Interestingly, a “finding of fact” that arose from this dereliction of duty called a Decision was:

“The communication cost per AMI meter was about $0.15 per month, compared to a meter read cost of about $0.90 per conventional meter.” 

God only knows how that was derived. No analysis is given in the Decision.

But if the numbers given for meter reading are true – which is doubtful – what those numbers say is that reading an analog meter is six times the cost of reading a “smart” meter. 15 2007 cents is worth 17 cents today. Times 6 is $1.02. It is not the $5 the ACC thinks is a fair price for reading an analog meter today.
[pages 12 & 13]

           Nor is it the $21 that APS requested.

           So APS's assertion is false. Interveners have in fact presented “evidence to the contrary.”

            Moving through APS's comments, they just worsen. APS seems incapable of backing up its claims with facts. As I said, APS is given over to fantasy. APS says, 

“The application of Service Schedule 17 to residential rooftop solar customers, although perhaps less straightforward, is itself a relatively narrow issue despite claims by Intervenors to the contrary. There is no reason why this proceeding need last more than 180 days, start to finish.”
[page 4, lines 11 to 14]

            Actually, if APS continues to mislead, ignore issues, make stuff up and etc., there is every reason that any proceeding involving them could take who knows how long. It often takes me pages to thoroughly refute just one APS sentence.

            Notice how APS claimed that the current discrimination in Decision # 74871 is “... a relatively narrow issue despite claims by Intervenors to the contrary.” Yet APS offered nothing to back up that claim. It's just bluster. I wrote pages explaining the issue in my appeal. APS offered one sentence of unsupported denial. No wonder APS thinks it can get a proceeding over with according to its timetable.

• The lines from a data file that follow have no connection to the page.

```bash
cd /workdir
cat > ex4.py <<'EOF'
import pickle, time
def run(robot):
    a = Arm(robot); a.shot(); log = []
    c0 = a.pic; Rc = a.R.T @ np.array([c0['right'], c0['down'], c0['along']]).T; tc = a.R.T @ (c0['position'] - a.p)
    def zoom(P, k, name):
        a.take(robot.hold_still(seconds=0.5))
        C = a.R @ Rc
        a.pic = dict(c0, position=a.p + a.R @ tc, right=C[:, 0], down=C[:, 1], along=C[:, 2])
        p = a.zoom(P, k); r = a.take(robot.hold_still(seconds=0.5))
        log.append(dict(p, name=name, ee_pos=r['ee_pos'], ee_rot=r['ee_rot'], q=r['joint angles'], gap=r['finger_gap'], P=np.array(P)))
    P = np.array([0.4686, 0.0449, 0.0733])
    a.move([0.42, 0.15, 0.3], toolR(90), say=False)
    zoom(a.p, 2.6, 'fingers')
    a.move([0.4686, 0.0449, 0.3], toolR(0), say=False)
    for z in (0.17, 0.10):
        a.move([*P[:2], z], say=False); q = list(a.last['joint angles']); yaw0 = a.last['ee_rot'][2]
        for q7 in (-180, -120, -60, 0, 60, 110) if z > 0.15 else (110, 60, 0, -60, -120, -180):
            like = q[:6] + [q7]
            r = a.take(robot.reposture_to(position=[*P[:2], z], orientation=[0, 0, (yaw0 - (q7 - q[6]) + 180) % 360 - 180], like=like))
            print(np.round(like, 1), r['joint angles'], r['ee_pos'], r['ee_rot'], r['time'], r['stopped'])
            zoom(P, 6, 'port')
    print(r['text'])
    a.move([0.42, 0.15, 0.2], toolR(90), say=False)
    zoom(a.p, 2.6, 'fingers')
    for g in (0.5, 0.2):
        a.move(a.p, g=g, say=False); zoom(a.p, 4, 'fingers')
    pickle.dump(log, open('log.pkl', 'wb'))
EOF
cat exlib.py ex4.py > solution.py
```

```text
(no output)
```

            Notice also that APS has not addressed all the other discrimination inherent in Decision # 74871. As I pointed out in several places in my appeal of the Decision, commercial and Time Of Use customers are discriminated against also. Like the ACC, APS seems to be hoping that leaving issues unmentioned will make them go away. 

            To top that off, because others and I continue to bring up the unmentioned issues, as well as new issues that bear on “smart” meter policy such as the scandals here and in California, APS whined that we “endlessly prolong debate on an ever-expanding list of issues.” APS proclaimed “Enough is enough.”

            Enough will be enough when justice is served, no sooner, no later.